How the intervention might work
Rituximab is a chimeric mouse-human monoclonal immunoglobulin G1 antibody against the CD20 antigen on the surface of B lymphocytes (Borker 2011). The binding of rituximab to CD20, which is a B-cell differentiation maker, may cause B-cell death that produces inhibitors in three ways, including complement-dependent cytotoxicity (CDC), stimulation of apoptosis, or antibody-dependent cell-mediated cytotoxicity (ADCC) (Selewski 2010). Rituximab targets the CD20+ B-cells, with a rapid and sustained elimination. Generally, rituximab is used as second-line treatment for inhibitors, if a patient is resistant to ITI. It is hypothesized that rituximab can reduce inhibitor titre to facilitate ITI in resistant inhibitor cases. A national cohort in the UK has showed the efficacy of this treatment (Collins 2009). Rituximab has been used for treating people with hemophilia with inhibitors with a response rate of up to 63% (Borker 2011).

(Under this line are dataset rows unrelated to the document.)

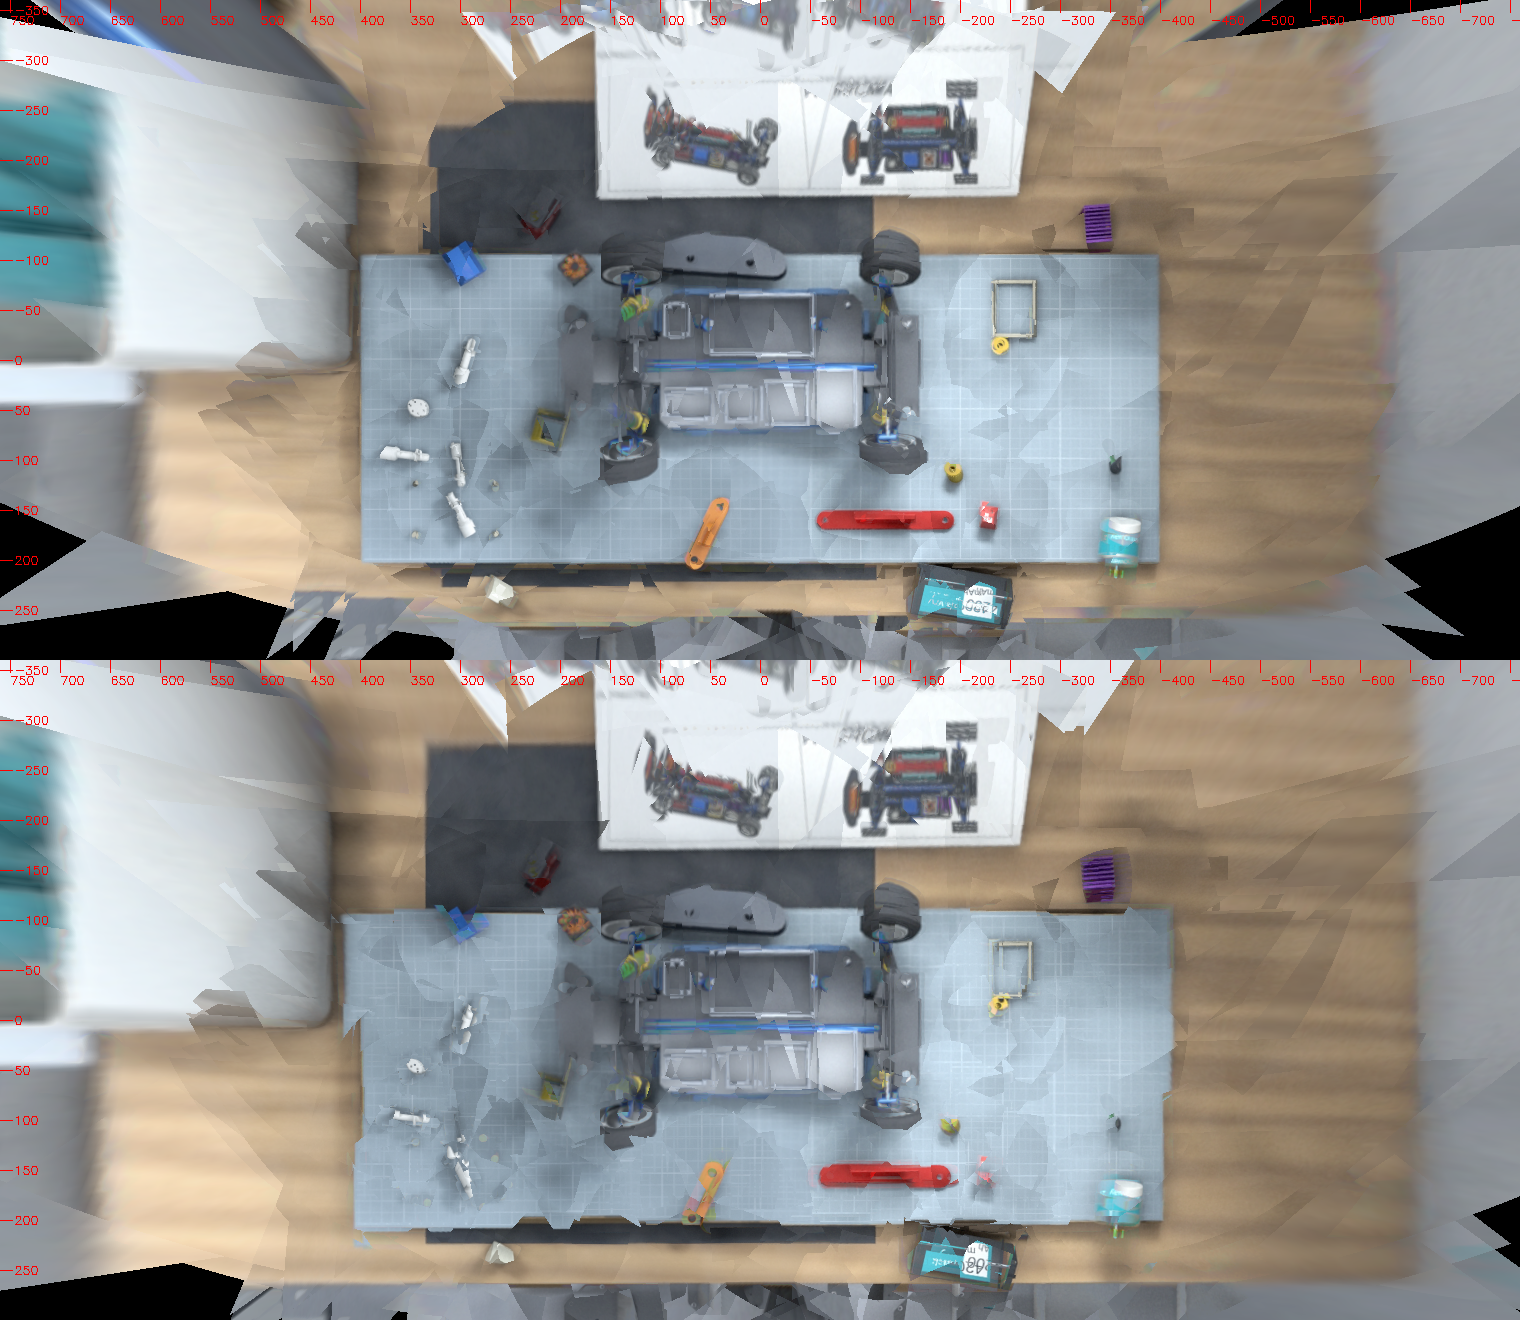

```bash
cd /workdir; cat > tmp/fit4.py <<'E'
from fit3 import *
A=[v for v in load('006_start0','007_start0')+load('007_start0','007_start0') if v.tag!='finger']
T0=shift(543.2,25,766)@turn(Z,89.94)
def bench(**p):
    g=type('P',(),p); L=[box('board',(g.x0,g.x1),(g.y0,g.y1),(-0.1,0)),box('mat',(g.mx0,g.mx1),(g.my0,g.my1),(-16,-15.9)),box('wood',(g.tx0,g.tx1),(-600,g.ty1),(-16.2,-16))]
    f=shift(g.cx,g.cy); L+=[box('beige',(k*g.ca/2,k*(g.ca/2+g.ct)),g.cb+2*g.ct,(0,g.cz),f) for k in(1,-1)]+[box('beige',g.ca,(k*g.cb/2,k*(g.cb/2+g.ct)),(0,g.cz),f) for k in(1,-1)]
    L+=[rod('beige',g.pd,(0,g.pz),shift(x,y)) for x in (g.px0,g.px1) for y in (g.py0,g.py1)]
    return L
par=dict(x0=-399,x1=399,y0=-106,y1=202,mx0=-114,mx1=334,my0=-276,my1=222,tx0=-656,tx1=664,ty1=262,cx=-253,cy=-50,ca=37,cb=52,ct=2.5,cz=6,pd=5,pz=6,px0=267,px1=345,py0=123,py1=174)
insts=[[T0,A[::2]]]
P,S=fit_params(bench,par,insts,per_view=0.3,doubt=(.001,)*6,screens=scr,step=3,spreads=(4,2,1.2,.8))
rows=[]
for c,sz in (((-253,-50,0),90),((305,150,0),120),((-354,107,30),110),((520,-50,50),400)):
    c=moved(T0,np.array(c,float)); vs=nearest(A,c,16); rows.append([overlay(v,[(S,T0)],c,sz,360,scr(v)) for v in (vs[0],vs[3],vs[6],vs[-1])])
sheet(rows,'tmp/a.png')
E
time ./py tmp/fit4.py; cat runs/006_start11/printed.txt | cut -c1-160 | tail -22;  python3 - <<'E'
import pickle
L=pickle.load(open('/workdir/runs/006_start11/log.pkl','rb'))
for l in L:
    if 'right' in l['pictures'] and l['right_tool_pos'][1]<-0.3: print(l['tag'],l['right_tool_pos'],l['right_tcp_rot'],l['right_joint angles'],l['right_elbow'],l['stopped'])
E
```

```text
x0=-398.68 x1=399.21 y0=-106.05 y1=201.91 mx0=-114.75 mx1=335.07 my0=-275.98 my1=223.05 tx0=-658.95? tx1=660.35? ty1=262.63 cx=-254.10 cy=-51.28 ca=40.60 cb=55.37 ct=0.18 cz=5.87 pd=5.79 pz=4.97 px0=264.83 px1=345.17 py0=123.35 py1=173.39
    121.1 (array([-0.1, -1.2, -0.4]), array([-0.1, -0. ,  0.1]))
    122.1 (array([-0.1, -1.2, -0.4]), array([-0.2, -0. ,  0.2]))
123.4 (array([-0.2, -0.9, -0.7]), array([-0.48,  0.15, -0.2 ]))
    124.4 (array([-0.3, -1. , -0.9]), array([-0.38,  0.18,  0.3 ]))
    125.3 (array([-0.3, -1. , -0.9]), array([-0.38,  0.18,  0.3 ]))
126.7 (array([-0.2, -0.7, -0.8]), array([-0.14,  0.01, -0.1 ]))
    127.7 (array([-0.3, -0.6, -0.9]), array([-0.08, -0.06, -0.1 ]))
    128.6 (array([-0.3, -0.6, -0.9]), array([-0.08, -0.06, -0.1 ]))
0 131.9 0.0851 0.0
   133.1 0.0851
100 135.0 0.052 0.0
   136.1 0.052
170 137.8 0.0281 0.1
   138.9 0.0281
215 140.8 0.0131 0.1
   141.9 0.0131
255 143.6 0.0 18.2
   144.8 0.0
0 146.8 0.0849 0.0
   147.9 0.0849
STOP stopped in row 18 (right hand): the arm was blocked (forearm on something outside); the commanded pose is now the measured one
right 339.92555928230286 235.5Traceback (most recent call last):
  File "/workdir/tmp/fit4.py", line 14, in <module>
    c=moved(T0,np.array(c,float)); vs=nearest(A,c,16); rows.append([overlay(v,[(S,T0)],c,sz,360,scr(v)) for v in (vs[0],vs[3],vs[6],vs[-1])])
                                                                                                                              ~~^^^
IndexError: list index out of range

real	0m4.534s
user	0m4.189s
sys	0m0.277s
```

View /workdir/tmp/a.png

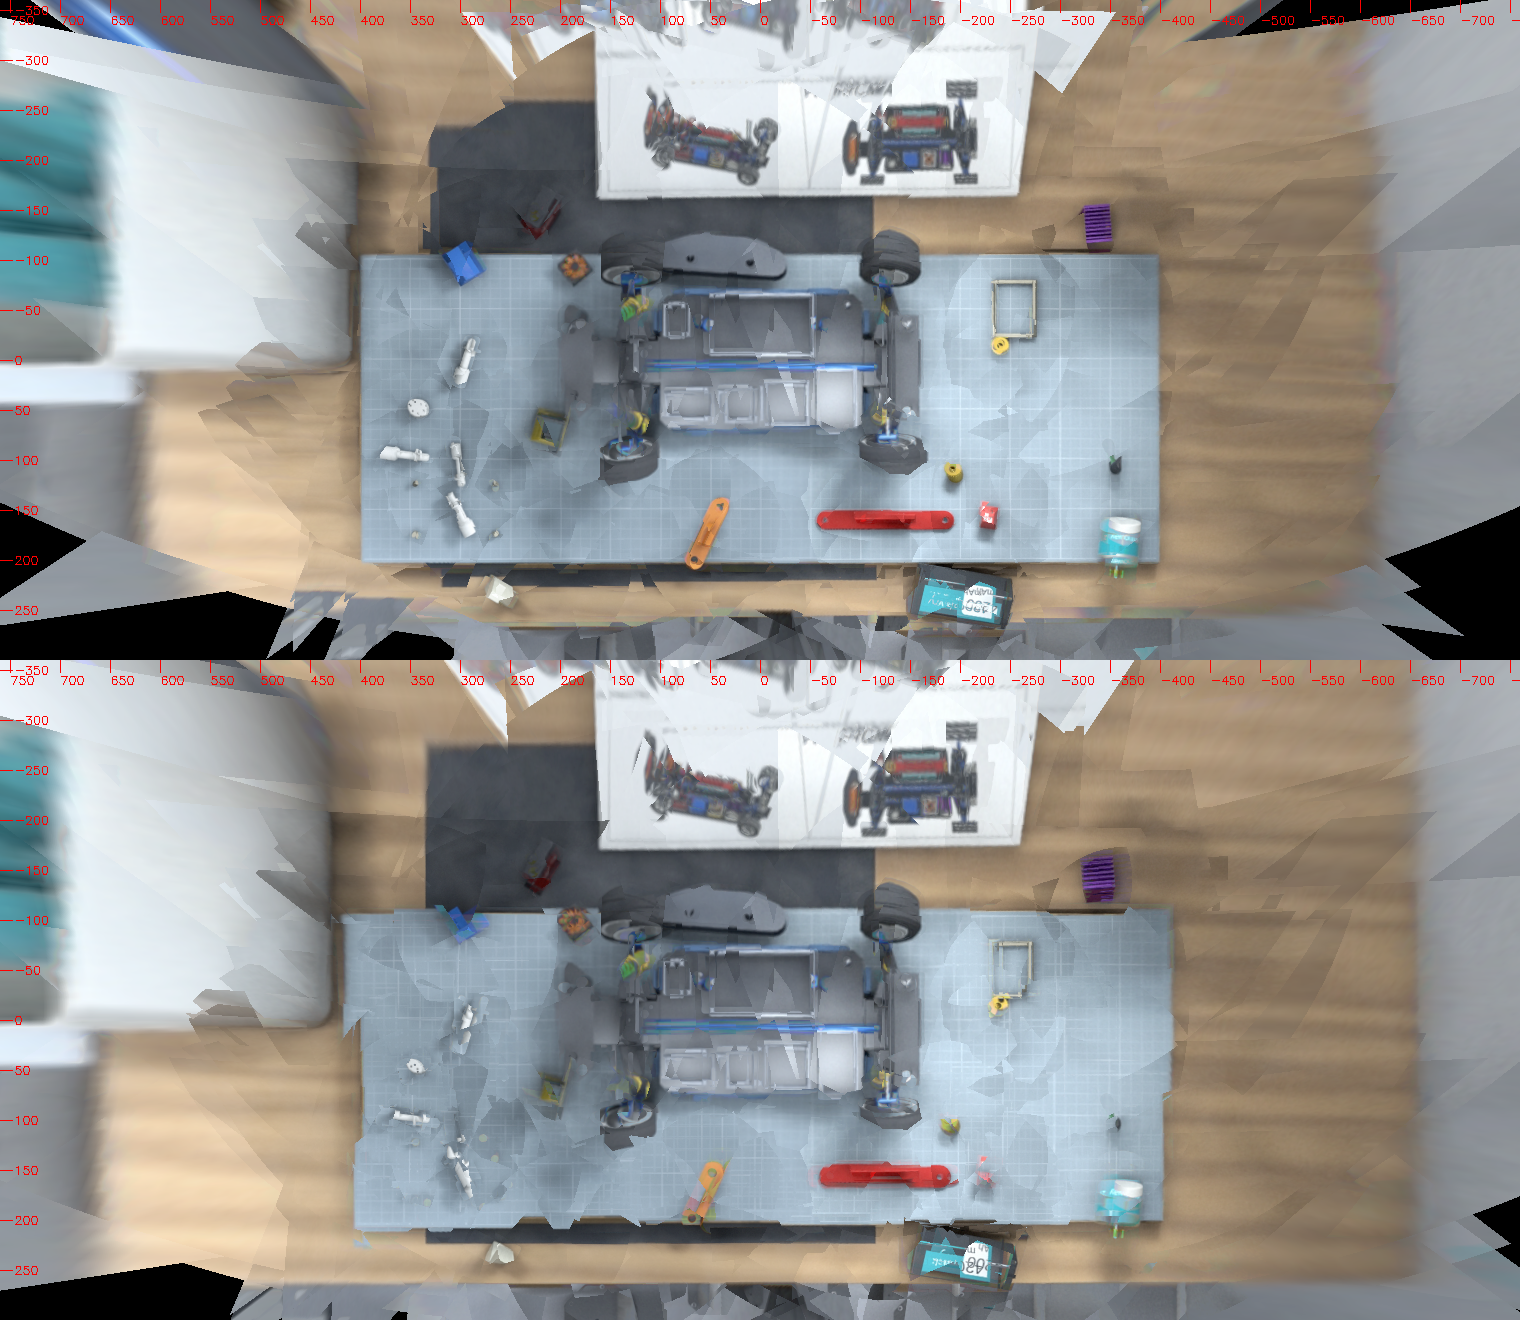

Why it is important to do this review
Two non-Cochrane systematic reviews have examined the literature on rituximab for treating children with hemophilia who express clotting factor inhibitors. One review, published in 2008, was based on studies including only patients with congenital hemophilia, and it did not report conclusions specifically about children (Franchini 2008). Another review, published in 2007, included eight children with hemophilia (Giulino 2007). These two reviews included only case reports and case series involving a relatively small number of patients, making the reviews potentially biased and imprecise. The two reviews were unable to draw definitive conclusions or make recommendations about using rituximab to manage hemophilia in children with clotting factor inhibitors.
Although rituximab has become widely available as a therapy option, its high price and the lack of definitive evidence about its efficacy and safety remain barriers to its acceptance by patients and physicians. To guide both groups as they decide on the most appropriate hemophilia treatment, we will undertake a Cochrane systematic review to evaluate the efficacy and safety of rituximab to eradicate inhibitors complicating congential hemophilia treatment in children.